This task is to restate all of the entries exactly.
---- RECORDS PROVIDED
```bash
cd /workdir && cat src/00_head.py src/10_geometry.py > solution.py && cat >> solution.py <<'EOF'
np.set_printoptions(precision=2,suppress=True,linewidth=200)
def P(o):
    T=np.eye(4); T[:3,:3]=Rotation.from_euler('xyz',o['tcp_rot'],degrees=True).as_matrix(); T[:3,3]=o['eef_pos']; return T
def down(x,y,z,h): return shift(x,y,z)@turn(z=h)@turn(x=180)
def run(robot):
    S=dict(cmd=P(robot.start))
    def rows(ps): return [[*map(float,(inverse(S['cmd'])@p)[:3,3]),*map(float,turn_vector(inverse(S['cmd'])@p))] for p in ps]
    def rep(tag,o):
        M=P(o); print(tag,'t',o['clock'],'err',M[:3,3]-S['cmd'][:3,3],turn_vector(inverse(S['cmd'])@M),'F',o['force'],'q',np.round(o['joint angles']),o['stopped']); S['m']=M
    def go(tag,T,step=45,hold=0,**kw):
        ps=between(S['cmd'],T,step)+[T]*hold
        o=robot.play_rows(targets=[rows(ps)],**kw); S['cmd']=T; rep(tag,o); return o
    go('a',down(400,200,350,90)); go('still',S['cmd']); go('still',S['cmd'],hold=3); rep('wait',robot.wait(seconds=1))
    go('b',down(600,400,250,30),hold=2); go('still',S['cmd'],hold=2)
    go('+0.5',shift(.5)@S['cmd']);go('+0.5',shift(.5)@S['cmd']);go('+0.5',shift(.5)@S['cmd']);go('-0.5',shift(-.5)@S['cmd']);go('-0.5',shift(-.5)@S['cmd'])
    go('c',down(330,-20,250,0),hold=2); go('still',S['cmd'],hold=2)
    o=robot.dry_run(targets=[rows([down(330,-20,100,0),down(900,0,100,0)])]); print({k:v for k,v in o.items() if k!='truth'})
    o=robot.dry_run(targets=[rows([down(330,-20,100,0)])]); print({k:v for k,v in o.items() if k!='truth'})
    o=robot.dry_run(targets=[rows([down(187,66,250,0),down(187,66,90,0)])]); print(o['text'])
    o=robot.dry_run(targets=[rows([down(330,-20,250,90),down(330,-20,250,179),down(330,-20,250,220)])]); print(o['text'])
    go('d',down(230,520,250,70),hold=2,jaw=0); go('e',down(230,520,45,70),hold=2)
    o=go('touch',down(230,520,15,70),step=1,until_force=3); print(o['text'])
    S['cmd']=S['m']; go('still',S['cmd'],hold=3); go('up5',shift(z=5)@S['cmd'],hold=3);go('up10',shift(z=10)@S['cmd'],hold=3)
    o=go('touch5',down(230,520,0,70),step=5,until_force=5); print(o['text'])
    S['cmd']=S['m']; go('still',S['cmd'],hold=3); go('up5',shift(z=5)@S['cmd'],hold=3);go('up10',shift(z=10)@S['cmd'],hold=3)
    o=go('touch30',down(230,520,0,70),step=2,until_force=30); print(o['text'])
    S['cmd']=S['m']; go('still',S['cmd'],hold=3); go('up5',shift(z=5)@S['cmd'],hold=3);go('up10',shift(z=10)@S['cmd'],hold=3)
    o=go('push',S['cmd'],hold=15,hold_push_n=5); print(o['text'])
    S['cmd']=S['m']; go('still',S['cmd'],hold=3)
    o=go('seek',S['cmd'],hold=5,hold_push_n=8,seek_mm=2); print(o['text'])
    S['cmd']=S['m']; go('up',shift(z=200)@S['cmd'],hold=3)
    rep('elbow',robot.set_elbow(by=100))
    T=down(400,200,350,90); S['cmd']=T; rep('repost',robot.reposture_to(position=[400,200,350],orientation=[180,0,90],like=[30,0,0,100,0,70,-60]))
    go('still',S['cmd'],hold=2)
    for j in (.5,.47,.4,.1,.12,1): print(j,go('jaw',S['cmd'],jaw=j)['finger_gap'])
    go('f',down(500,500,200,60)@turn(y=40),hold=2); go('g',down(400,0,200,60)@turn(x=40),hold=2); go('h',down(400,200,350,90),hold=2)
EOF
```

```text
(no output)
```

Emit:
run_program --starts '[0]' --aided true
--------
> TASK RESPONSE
```bash
cd /workdir && cat src/00_head.py src/10_geometry.py > solution.py && cat >> solution.py <<'EOF'
np.set_printoptions(precision=2,suppress=True,linewidth=200)
def P(o):
    T=np.eye(4); T[:3,:3]=Rotation.from_euler('xyz',o['tcp_rot'],degrees=True).as_matrix(); T[:3,3]=o['eef_pos']; return T
def down(x,y,z,h): return shift(x,y,z)@turn(z=h)@turn(x=180)
def run(robot):
    S=dict(cmd=P(robot.start))
    def rows(ps): return [[*map(float,(inverse(S['cmd'])@p)[:3,3]),*map(float,turn_vector(inverse(S['cmd'])@p))] for p in ps]
    def rep(tag,o):
        M=P(o); print(tag,'t',o['clock'],'err',M[:3,3]-S['cmd'][:3,3],turn_vector(inverse(S['cmd'])@M),'F',o['force'],'q',np.round(o['joint angles']),o['stopped']); S['m']=M
    def go(tag,T,step=45,hold=0,**kw):
        ps=between(S['cmd'],T,step)+[T]*hold
        o=robot.play_rows(targets=[rows(ps)],**kw); S['cmd']=T; rep(tag,o); return o
    go('a',down(400,200,350,90)); go('still',S['cmd']); go('still',S['cmd'],hold=3); rep('wait',robot.wait(seconds=1))
    go('b',down(600,400,250,30),hold=2); go('still',S['cmd'],hold=2)
    go('+0.5',shift(.5)@S['cmd']);go('+0.5',shift(.5)@S['cmd']);go('+0.5',shift(.5)@S['cmd']);go('-0.5',shift(-.5)@S['cmd']);go('-0.5',shift(-.5)@S['cmd'])
    go('c',down(330,-20,250,0),hold=2); go('still',S['cmd'],hold=2)
    o=robot.dry_run(targets=[rows([down(330,-20,100,0),down(900,0,100,0)])]); print({k:v for k,v in o.items() if k!='truth'})
    o=robot.dry_run(targets=[rows([down(330,-20,100,0)])]); print({k:v for k,v in o.items() if k!='truth'})
    o=robot.dry_run(targets=[rows([down(187,66,250,0),down(187,66,90,0)])]); print(o['text'])
    o=robot.dry_run(targets=[rows([down(330,-20,250,90),down(330,-20,250,179),down(330,-20,250,220)])]); print(o['text'])
    go('d',down(230,520,250,70),hold=2,jaw=0); go('e',down(230,520,45,70),hold=2)
    o=go('touch',down(230,520,15,70),step=1,until_force=3); print(o['text'])
    S['cmd']=S['m']; go('still',S['cmd'],hold=3); go('up5',shift(z=5)@S['cmd'],hold=3);go('up10',shift(z=10)@S['cmd'],hold=3)
    o=go('touch5',down(230,520,0,70),step=5,until_force=5); print(o['text'])
    S['cmd']=S['m']; go('still',S['cmd'],hold=3); go('up5',shift(z=5)@S['cmd'],hold=3);go('up10',shift(z=10)@S['cmd'],hold=3)
    o=go('touch30',down(230,520,0,70),step=2,until_force=30); print(o['text'])
    S['cmd']=S['m']; go('still',S['cmd'],hold=3); go('up5',shift(z=5)@S['cmd'],hold=3);go('up10',shift(z=10)@S['cmd'],hold=3)
    o=go('push',S['cmd'],hold=15,hold_push_n=5); print(o['text'])
    S['cmd']=S['m']; go('still',S['cmd'],hold=3)
    o=go('seek',S['cmd'],hold=5,hold_push_n=8,seek_mm=2); print(o['text'])
    S['cmd']=S['m']; go('up',shift(z=200)@S['cmd'],hold=3)
    rep('elbow',robot.set_elbow(by=100))
    T=down(400,200,350,90); S['cmd']=T; rep('repost',robot.reposture_to(position=[400,200,350],orientation=[180,0,90],like=[30,0,0,100,0,70,-60]))
    go('still',S['cmd'],hold=2)
    for j in (.5,.47,.4,.1,.12,1): print(j,go('jaw',S['cmd'],jaw=j)['finger_gap'])
    go('f',down(500,500,200,60)@turn(y=40),hold=2); go('g',down(400,0,200,60)@turn(x=40),hold=2); go('h',down(400,200,350,90),hold=2)
EOF
```

```text
(no output)
```

Emit:
run_program --starts '[0]' --aided true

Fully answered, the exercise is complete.